Netflix’s Fastest Car wants to race past cliché. Instead, it revels in it

One of Netflix’s newest and most succinctly-titled shows, Fastest Car attempts to answer the age-old question that has plagued mankind for a little over a century: What’s the fastest car? Is it a Lamborghini, a Ferrari, a Dodge Viper ACR, a Buick Grand National, or… a Honda Odyssey? A 1976 Cadillac DeVille straight from the set of Goodfellas? A rat rod named Lunch Money? About a half-dozen pickups? A Ford GT driven by the villain in a Jean-Claude Van Damme movie?

At dragstrips from Irwindale, California, to Caddo Mills, Texas, the premise is simple: three unexpected “sleepers” attempt to dethrone a supercar. It is the ultimate expression of the credo “Built Not Bought.” Anyone cashing out their Raytheon stock can go out and buy a $100,000 supercar, but building something yourself—and possibly spending just as much—is what real Americans do, a narrative the show hammers with the subtlety of a nitromethane explosion.
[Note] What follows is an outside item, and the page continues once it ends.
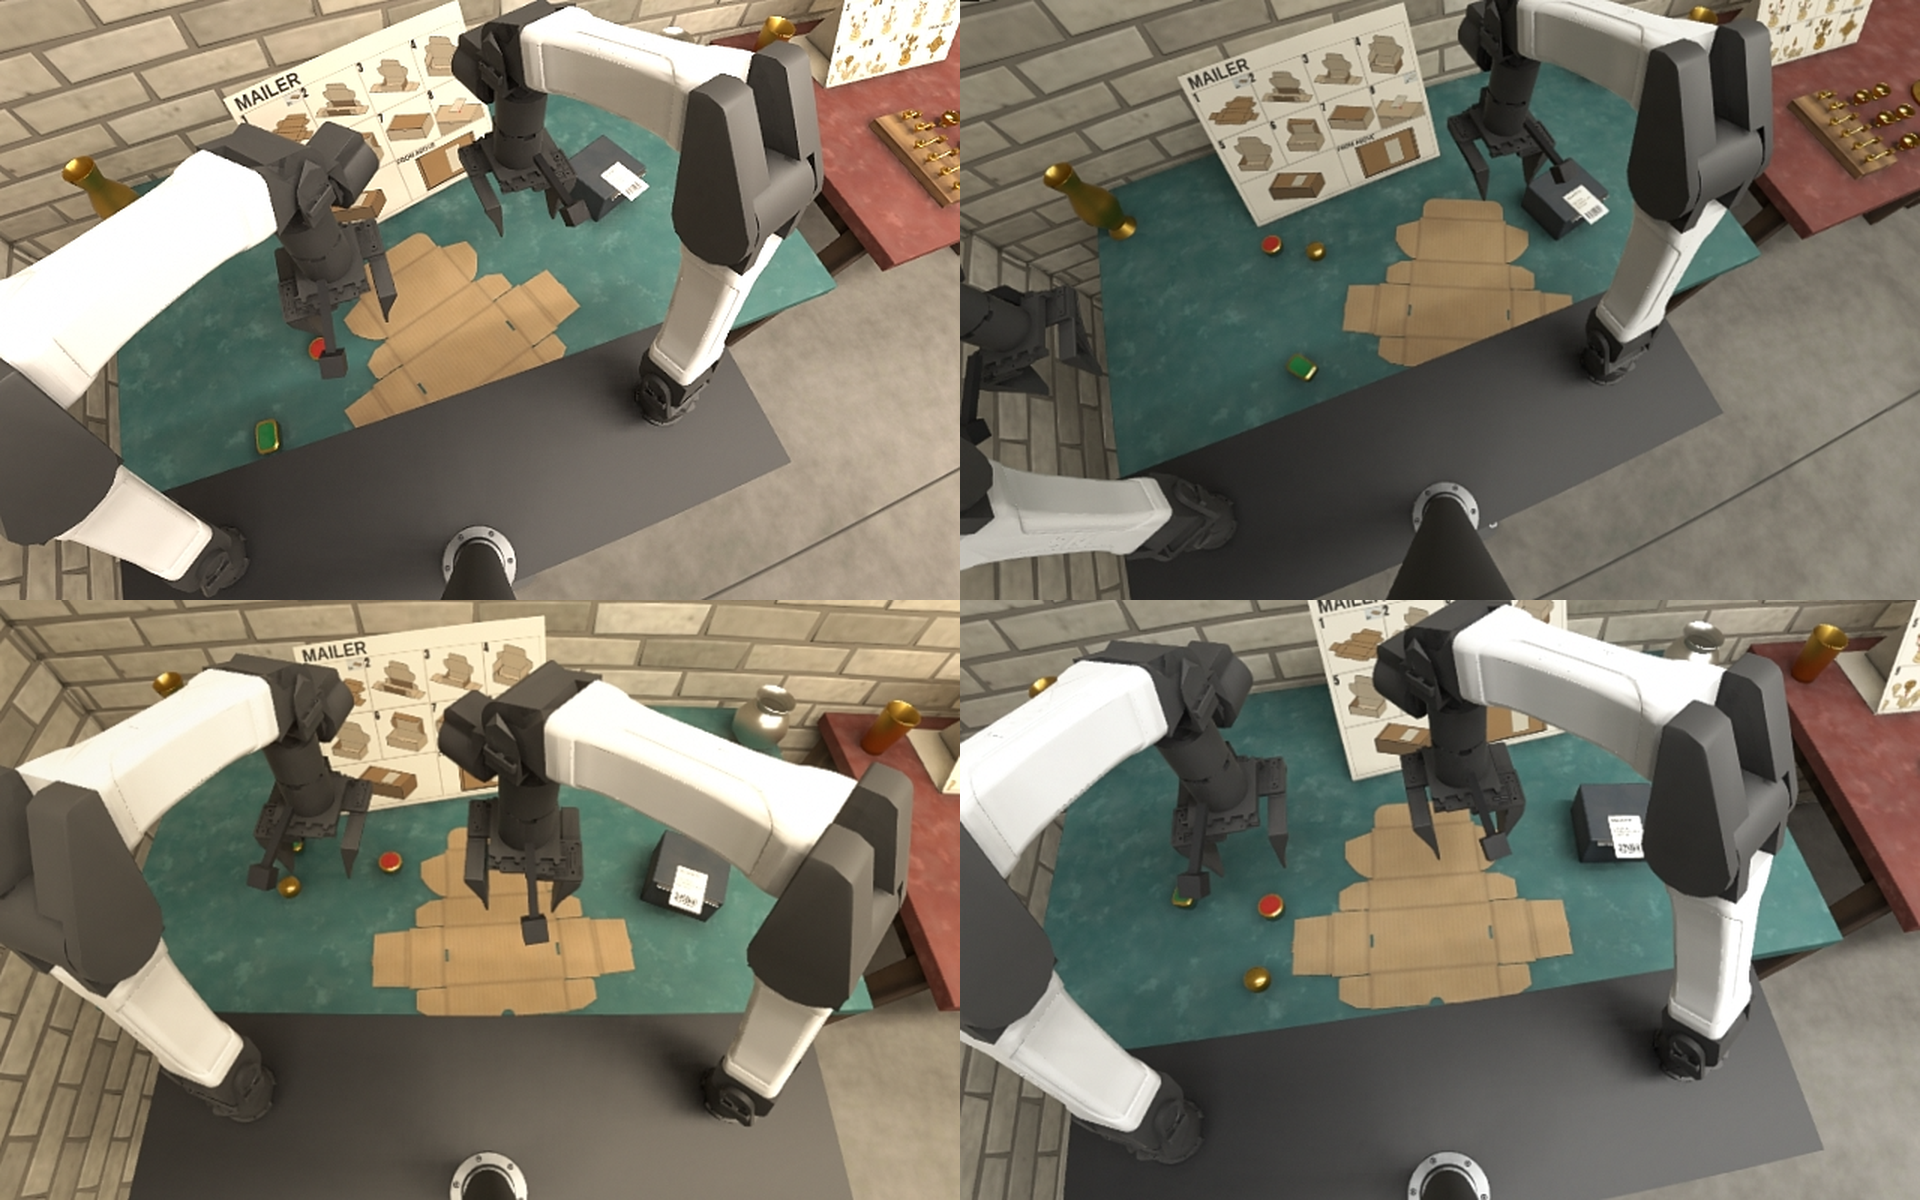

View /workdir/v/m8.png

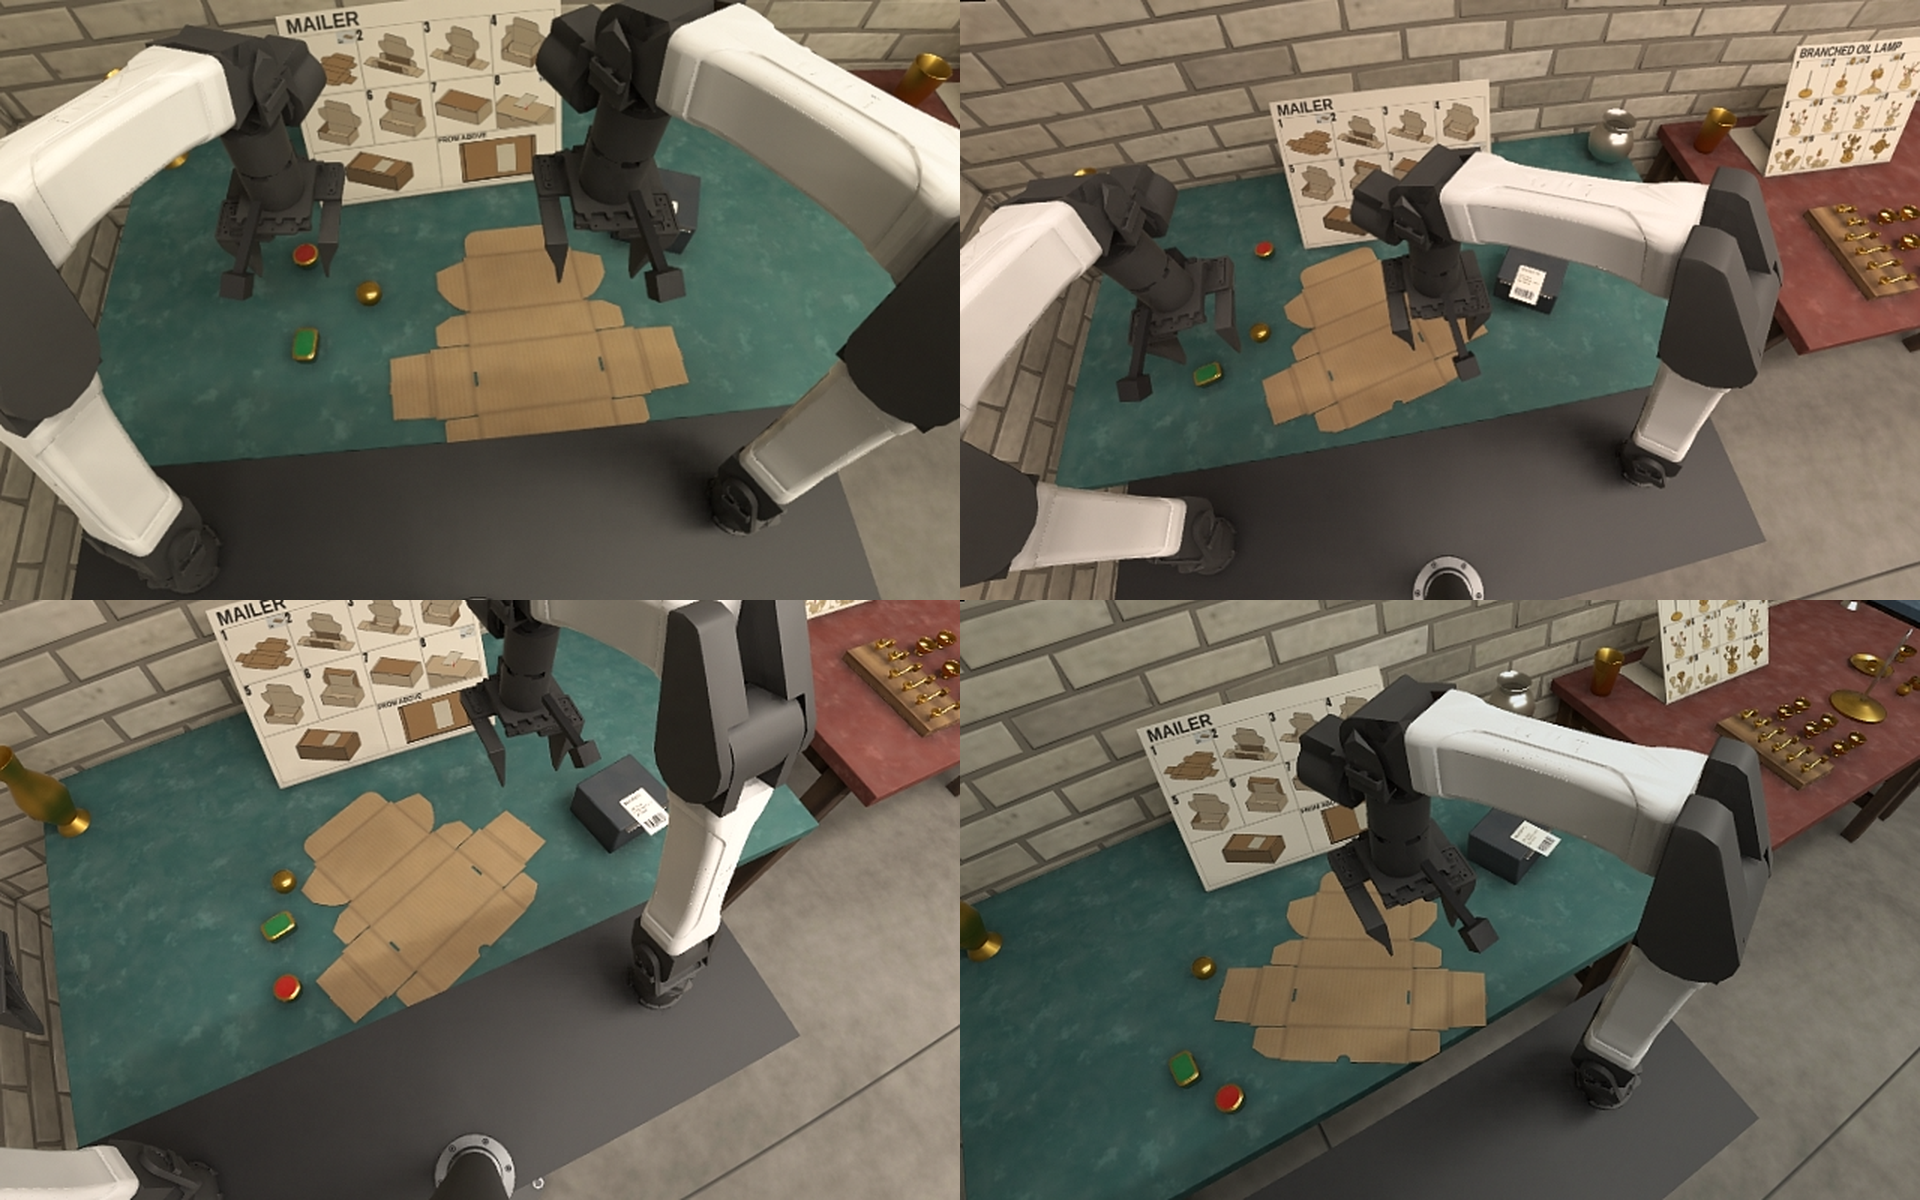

There’s swelling orchestral music, slow motion, American flags blowing like amber waves of grain. Imagine if Michael Bay directed the first Fast and Furious movie. Imagine if a Honda Odyssey had 1200 horsepower. Imagine if literally every human on earth grew up street racing. (Presumably there would be a lot less humans.)

Netflix Fastest Car Honda Odyssey
Netflix
Netflix Fastest Car Ford GT Rolling 3/4
Netflix

Your average drag race—we’re talking the fastest cars, after all—is over in about 10 seconds. So for the remaining 44 minutes and 50 seconds, Fastest Car must wring heartwarming personal stories from its racers, imbued as they are with reality-TV braggadocio. There’s the classic SoCal surfer dude. The girl who calls herself a tomboy. The drawling Texan who calls himself a modern-day cowboy. Gym lunks in tight-fitting shirts. The Dodge Viper ACR driver who collects swords.

Unlike the dragstrip that awaits them, there are twists: Surfer dude’s truck has hand controls and a wheelchair ramp, the Ford GT’s muscle man pays tribute to his friend Paul Walker. The driver of a 1987 Thunderbird built his car as a tribute to his friend’s death on the strip, going as far as to use the dead man’s engine to power his own. Tomboy girl’s father has some questionable views on the concept of the education system. Viper guy has a gun collection and a vanity plate that says REVENGE, but wait, he has a soft spot for dogs.

It is clear where the narrative lies: with the underdog. The supercar drivers are caddish, obnoxious, perhaps pitiable: they reside in their McMansions, surrounded by big toys for big boys. Oh yeah! The builders of these unassuming race cars work tirelessly in faraway shops, and wax misty-eyed about how racing is life, everything else is just waiting and for those 15 seconds when they’re free. The women, undoubtedly tired of being relegated to second-class car enthusiasts, instead swing hard the other way, playing up their toughness as a necessity to fit in. “Bunch of grown men that act like little babies,” says a girl who has a tattoo of her 1992 Chevrolet S-10 on her bicep.

Netflix Fastest Car Ford Hot Rod
Netflix
Netflix Fastest Car Viper ACR Cadillac Coupe Deville Drag Race
Netflix

Who’s going to win? They are. Every single driver declares that they’ll win. Everybody’s a winner. By dint of their virtue, with their drive and passion and double-shots of nitrous, they’ve won already.

And yet, in the end, they’re all friends (most of them know each other from various local street-racing scenes.) They inspect each other’s cars like anthropologists, analyzing tire sizes, eking out as much info as possible, psych themselves up. Viper Sword Man rolled up to the dragstrip wearing a shirt with his own face on it—truly a power move. The stakes are easily forgotten, even by the racers: by the end of the series is an all-out drag race at the fabled El Mirage dry lake bed, but it is just another race, another day, the ouroboros of enthusiasm devouring tires and nitrous until the heat-death of the universe.

Playing up the underdog well past the point of no return, Fastest Car is a conundrum of a show, attempting to break away from the spec-sheet posturing of most car shows, but never reaching far enough with its cast of characters to pull itself out of cliché.